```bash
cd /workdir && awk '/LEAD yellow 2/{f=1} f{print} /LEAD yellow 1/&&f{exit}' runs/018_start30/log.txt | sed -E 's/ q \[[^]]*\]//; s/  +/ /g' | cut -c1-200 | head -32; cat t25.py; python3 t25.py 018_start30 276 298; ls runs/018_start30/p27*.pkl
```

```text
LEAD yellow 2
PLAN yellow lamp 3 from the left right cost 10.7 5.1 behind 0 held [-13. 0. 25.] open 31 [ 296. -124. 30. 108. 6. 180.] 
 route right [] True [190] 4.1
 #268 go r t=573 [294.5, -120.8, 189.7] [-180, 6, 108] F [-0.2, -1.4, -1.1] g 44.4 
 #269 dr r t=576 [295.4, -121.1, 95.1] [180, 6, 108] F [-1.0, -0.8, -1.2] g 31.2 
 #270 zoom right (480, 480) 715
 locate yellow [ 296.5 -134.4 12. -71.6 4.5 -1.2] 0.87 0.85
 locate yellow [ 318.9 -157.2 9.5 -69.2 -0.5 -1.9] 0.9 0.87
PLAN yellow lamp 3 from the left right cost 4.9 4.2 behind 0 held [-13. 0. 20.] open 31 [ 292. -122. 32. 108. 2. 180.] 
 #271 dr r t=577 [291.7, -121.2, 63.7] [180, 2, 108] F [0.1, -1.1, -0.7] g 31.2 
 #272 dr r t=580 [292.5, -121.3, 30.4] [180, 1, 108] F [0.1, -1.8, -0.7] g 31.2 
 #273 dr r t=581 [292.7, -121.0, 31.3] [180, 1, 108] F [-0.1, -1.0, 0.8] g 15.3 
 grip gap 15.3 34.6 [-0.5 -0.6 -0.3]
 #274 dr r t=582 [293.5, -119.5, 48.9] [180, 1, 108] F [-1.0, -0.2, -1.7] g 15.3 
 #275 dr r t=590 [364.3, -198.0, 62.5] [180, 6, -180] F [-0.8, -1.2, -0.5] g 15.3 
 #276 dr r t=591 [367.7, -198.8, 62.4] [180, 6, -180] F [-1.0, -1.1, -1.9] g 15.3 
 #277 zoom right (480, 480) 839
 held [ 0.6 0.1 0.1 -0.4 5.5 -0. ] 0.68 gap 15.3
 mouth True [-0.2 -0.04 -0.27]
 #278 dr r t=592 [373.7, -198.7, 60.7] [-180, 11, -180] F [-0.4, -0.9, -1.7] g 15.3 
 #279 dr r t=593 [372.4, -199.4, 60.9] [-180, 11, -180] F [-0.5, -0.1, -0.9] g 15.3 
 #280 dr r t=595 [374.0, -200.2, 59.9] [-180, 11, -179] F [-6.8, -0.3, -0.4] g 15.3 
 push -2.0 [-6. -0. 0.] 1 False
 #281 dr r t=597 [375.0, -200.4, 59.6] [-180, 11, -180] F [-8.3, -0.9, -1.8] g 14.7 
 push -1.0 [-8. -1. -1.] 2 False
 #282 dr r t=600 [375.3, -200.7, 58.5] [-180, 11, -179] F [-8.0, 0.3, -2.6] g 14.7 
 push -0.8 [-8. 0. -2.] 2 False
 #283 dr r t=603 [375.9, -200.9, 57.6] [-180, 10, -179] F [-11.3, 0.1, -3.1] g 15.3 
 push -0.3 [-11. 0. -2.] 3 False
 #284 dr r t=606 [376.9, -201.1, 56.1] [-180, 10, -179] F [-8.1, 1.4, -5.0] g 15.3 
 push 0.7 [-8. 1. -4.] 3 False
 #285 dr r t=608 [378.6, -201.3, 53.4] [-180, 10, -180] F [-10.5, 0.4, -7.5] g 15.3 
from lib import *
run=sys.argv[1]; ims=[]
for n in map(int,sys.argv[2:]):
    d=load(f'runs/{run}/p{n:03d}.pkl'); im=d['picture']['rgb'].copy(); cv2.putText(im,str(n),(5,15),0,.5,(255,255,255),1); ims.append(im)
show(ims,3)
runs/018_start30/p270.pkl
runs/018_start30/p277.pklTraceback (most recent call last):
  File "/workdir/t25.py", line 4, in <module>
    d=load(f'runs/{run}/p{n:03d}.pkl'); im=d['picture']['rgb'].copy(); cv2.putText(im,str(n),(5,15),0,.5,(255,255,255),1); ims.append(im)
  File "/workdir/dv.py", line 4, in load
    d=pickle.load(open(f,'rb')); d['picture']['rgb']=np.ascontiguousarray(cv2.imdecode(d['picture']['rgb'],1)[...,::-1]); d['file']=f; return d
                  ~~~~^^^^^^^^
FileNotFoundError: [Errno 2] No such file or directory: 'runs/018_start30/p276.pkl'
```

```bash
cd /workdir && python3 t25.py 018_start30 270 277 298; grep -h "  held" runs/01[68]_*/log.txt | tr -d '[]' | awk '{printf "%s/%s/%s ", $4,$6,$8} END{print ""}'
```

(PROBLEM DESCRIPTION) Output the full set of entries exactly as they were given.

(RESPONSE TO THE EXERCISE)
```bash
cd /workdir && awk '/LEAD yellow 2/{f=1} f{print} /LEAD yellow 1/&&f{exit}' runs/018_start30/log.txt | sed -E 's/ q \[[^]]*\]//; s/  +/ /g' | cut -c1-200 | head -32; cat t25.py; python3 t25.py 018_start30 276 298; ls runs/018_start30/p27*.pkl
```

```text
LEAD yellow 2
PLAN yellow lamp 3 from the left right cost 10.7 5.1 behind 0 held [-13. 0. 25.] open 31 [ 296. -124. 30. 108. 6. 180.] 
 route right [] True [190] 4.1
 #268 go r t=573 [294.5, -120.8, 189.7] [-180, 6, 108] F [-0.2, -1.4, -1.1] g 44.4 
 #269 dr r t=576 [295.4, -121.1, 95.1] [180, 6, 108] F [-1.0, -0.8, -1.2] g 31.2 
 #270 zoom right (480, 480) 715
 locate yellow [ 296.5 -134.4 12. -71.6 4.5 -1.2] 0.87 0.85
 locate yellow [ 318.9 -157.2 9.5 -69.2 -0.5 -1.9] 0.9 0.87
PLAN yellow lamp 3 from the left right cost 4.9 4.2 behind 0 held [-13. 0. 20.] open 31 [ 292. -122. 32. 108. 2. 180.] 
 #271 dr r t=577 [291.7, -121.2, 63.7] [180, 2, 108] F [0.1, -1.1, -0.7] g 31.2 
 #272 dr r t=580 [292.5, -121.3, 30.4] [180, 1, 108] F [0.1, -1.8, -0.7] g 31.2 
 #273 dr r t=581 [292.7, -121.0, 31.3] [180, 1, 108] F [-0.1, -1.0, 0.8] g 15.3 
 grip gap 15.3 34.6 [-0.5 -0.6 -0.3]
 #274 dr r t=582 [293.5, -119.5, 48.9] [180, 1, 108] F [-1.0, -0.2, -1.7] g 15.3 
 #275 dr r t=590 [364.3, -198.0, 62.5] [180, 6, -180] F [-0.8, -1.2, -0.5] g 15.3 
 #276 dr r t=591 [367.7, -198.8, 62.4] [180, 6, -180] F [-1.0, -1.1, -1.9] g 15.3 
 #277 zoom right (480, 480) 839
 held [ 0.6 0.1 0.1 -0.4 5.5 -0. ] 0.68 gap 15.3
 mouth True [-0.2 -0.04 -0.27]
 #278 dr r t=592 [373.7, -198.7, 60.7] [-180, 11, -180] F [-0.4, -0.9, -1.7] g 15.3 
 #279 dr r t=593 [372.4, -199.4, 60.9] [-180, 11, -180] F [-0.5, -0.1, -0.9] g 15.3 
 #280 dr r t=595 [374.0, -200.2, 59.9] [-180, 11, -179] F [-6.8, -0.3, -0.4] g 15.3 
 push -2.0 [-6. -0. 0.] 1 False
 #281 dr r t=597 [375.0, -200.4, 59.6] [-180, 11, -180] F [-8.3, -0.9, -1.8] g 14.7 
 push -1.0 [-8. -1. -1.] 2 False
 #282 dr r t=600 [375.3, -200.7, 58.5] [-180, 11, -179] F [-8.0, 0.3, -2.6] g 14.7 
 push -0.8 [-8. 0. -2.] 2 False
 #283 dr r t=603 [375.9, -200.9, 57.6] [-180, 10, -179] F [-11.3, 0.1, -3.1] g 15.3 
 push -0.3 [-11. 0. -2.] 3 False
 #284 dr r t=606 [376.9, -201.1, 56.1] [-180, 10, -179] F [-8.1, 1.4, -5.0] g 15.3 
 push 0.7 [-8. 1. -4.] 3 False
 #285 dr r t=608 [378.6, -201.3, 53.4] [-180, 10, -180] F [-10.5, 0.4, -7.5] g 15.3 
from lib import *
run=sys.argv[1]; ims=[]
for n in map(int,sys.argv[2:]):
    d=load(f'runs/{run}/p{n:03d}.pkl'); im=d['picture']['rgb'].copy(); cv2.putText(im,str(n),(5,15),0,.5,(255,255,255),1); ims.append(im)
show(ims,3)
runs/018_start30/p270.pkl
runs/018_start30/p277.pklTraceback (most recent call last):
  File "/workdir/t25.py", line 4, in <module>
    d=load(f'runs/{run}/p{n:03d}.pkl'); im=d['picture']['rgb'].copy(); cv2.putText(im,str(n),(5,15),0,.5,(255,255,255),1); ims.append(im)
  File "/workdir/dv.py", line 4, in load
    d=pickle.load(open(f,'rb')); d['picture']['rgb']=np.ascontiguousarray(cv2.imdecode(d['picture']['rgb'],1)[...,::-1]); d['file']=f; return d
                  ~~~~^^^^^^^^
FileNotFoundError: [Errno 2] No such file or directory: 'runs/018_start30/p276.pkl'
```

```bash
cd /workdir && python3 t25.py 018_start30 270 277 298; grep -h "  held" runs/01[68]_*/log.txt | tr -d '[]' | awk '{printf "%s/%s/%s ", $4,$6,$8} END{print ""}'
```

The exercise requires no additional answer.